Part of the shift comes from the impact of globalisation, Broome said, which dictates that brands such as Special K that largely follow a global strategy rather than a locally devised one need smaller teams in market.

The reshuffle of marketing teams is just the latest shift in Kellogg's marketing operations. A year ago Broome set about overhauling the way the company works with its agencies to move to a “collaborative partnership” model.

It put in place the DRCIA model, which stands for Decision, Recommender, Consultant, Information/Insight and Accountability, to offer clarity to each agency partner on who has responsibility for what throughout the process.

Nine months on and Broome says the shift has improved efficiency, productivity and quality of the creative output from all its agencies, adding that it “cleared up ambiguity and the turf wars that you get between agencies but [marketers] only find out about afterwards".

“A lot of the meetings between agencies can now happen without the client in the room and that's good because I don't need to be there all the time.

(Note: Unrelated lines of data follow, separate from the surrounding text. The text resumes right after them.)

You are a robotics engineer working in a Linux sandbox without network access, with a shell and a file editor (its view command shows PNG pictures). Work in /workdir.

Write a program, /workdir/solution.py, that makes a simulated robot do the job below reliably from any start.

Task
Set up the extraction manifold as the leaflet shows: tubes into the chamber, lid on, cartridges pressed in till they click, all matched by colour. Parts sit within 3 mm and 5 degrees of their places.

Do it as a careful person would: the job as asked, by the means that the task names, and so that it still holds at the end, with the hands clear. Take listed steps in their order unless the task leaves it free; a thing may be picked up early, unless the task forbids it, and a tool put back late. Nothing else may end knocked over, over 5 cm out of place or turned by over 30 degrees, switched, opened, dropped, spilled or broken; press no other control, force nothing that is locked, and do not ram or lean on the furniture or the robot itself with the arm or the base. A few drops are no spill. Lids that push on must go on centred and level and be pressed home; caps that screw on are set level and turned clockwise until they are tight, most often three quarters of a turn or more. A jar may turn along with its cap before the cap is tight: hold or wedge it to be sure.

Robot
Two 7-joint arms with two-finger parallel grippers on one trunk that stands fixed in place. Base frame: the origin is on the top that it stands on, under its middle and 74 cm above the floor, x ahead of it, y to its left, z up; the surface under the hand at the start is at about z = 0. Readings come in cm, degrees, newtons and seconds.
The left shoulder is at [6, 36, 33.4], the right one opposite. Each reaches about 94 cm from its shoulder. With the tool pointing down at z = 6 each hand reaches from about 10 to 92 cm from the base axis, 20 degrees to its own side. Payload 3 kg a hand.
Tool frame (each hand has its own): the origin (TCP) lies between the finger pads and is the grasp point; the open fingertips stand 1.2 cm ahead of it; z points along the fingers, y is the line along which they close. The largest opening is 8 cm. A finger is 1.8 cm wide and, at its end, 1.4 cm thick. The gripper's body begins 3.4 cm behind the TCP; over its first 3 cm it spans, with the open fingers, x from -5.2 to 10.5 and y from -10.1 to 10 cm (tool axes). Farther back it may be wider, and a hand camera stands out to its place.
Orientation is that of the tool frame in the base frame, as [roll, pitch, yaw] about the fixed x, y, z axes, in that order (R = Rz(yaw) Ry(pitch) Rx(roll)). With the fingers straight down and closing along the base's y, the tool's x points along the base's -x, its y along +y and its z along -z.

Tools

I act as supreme court and make a final decision on anything and off we go. It's made a big, big positive difference in the creative work we're getting out the end and it means our lead agency [JWT] can relax when it comes to working with the specialist agencies,” he said.

Sign up to the AdNews newsletter, like us on Facebook or follow us on Twitter for breaking stories and campaigns throughout the day.

Have something to say? Send us your comments using the form below or contact the writer at rosiebaker@yaffa.com.au

Have something to say on this? Share your views in the comments section below. Or if you have a news story or tip-off, drop us a line at adnews@yaffa.com.au

Sign up to the AdNews newsletter, like us on Facebook or follow us on Twitter for breaking stories and campaigns throughout the day.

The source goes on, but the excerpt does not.